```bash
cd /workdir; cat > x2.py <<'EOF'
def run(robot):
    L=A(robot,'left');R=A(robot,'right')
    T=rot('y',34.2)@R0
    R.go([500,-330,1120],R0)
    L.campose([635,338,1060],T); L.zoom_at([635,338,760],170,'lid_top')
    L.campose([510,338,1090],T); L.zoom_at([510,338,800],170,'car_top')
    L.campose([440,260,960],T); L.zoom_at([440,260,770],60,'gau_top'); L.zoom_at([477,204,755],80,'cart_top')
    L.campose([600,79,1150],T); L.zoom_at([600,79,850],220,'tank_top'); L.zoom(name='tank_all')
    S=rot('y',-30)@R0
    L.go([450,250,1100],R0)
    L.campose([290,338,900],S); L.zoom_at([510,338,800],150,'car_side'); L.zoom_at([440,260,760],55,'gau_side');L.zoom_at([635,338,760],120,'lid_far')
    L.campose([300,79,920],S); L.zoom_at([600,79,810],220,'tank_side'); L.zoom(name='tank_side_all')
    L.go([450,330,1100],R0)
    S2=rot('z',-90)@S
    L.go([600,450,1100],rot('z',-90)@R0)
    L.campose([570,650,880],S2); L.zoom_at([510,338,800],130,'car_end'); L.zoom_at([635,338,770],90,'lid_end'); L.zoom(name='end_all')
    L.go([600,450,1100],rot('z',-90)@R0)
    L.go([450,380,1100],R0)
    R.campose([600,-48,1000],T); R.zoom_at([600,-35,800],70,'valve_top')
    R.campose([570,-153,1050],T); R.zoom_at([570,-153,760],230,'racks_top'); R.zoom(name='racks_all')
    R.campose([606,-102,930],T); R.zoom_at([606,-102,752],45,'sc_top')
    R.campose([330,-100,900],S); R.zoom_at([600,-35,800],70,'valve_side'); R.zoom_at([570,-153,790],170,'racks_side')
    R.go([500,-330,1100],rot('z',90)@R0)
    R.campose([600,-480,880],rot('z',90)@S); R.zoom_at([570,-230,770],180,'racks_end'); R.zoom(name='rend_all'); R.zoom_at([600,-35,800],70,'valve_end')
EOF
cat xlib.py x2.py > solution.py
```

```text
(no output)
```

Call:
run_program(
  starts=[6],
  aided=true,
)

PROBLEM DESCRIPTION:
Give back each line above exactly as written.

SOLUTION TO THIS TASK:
```bash
cd /workdir; cat > x2.py <<'EOF'
def run(robot):
    L=A(robot,'left');R=A(robot,'right')
    T=rot('y',34.2)@R0
    R.go([500,-330,1120],R0)
    L.campose([635,338,1060],T); L.zoom_at([635,338,760],170,'lid_top')
    L.campose([510,338,1090],T); L.zoom_at([510,338,800],170,'car_top')
    L.campose([440,260,960],T); L.zoom_at([440,260,770],60,'gau_top'); L.zoom_at([477,204,755],80,'cart_top')
    L.campose([600,79,1150],T); L.zoom_at([600,79,850],220,'tank_top'); L.zoom(name='tank_all')
    S=rot('y',-30)@R0
    L.go([450,250,1100],R0)
    L.campose([290,338,900],S); L.zoom_at([510,338,800],150,'car_side'); L.zoom_at([440,260,760],55,'gau_side');L.zoom_at([635,338,760],120,'lid_far')
    L.campose([300,79,920],S); L.zoom_at([600,79,810],220,'tank_side'); L.zoom(name='tank_side_all')
    L.go([450,330,1100],R0)
    S2=rot('z',-90)@S
    L.go([600,450,1100],rot('z',-90)@R0)
    L.campose([570,650,880],S2); L.zoom_at([510,338,800],130,'car_end'); L.zoom_at([635,338,770],90,'lid_end'); L.zoom(name='end_all')
    L.go([600,450,1100],rot('z',-90)@R0)
    L.go([450,380,1100],R0)
    R.campose([600,-48,1000],T); R.zoom_at([600,-35,800],70,'valve_top')
    R.campose([570,-153,1050],T); R.zoom_at([570,-153,760],230,'racks_top'); R.zoom(name='racks_all')
    R.campose([606,-102,930],T); R.zoom_at([606,-102,752],45,'sc_top')
    R.campose([330,-100,900],S); R.zoom_at([600,-35,800],70,'valve_side'); R.zoom_at([570,-153,790],170,'racks_side')
    R.go([500,-330,1100],rot('z',90)@R0)
    R.campose([600,-480,880],rot('z',90)@S); R.zoom_at([570,-230,770],180,'racks_end'); R.zoom(name='rend_all'); R.zoom_at([600,-35,800],70,'valve_end')
EOF
cat xlib.py x2.py > solution.py
```

```text
(no output)
```

Call:
run_program(
  starts=[6],
  aided=true,
)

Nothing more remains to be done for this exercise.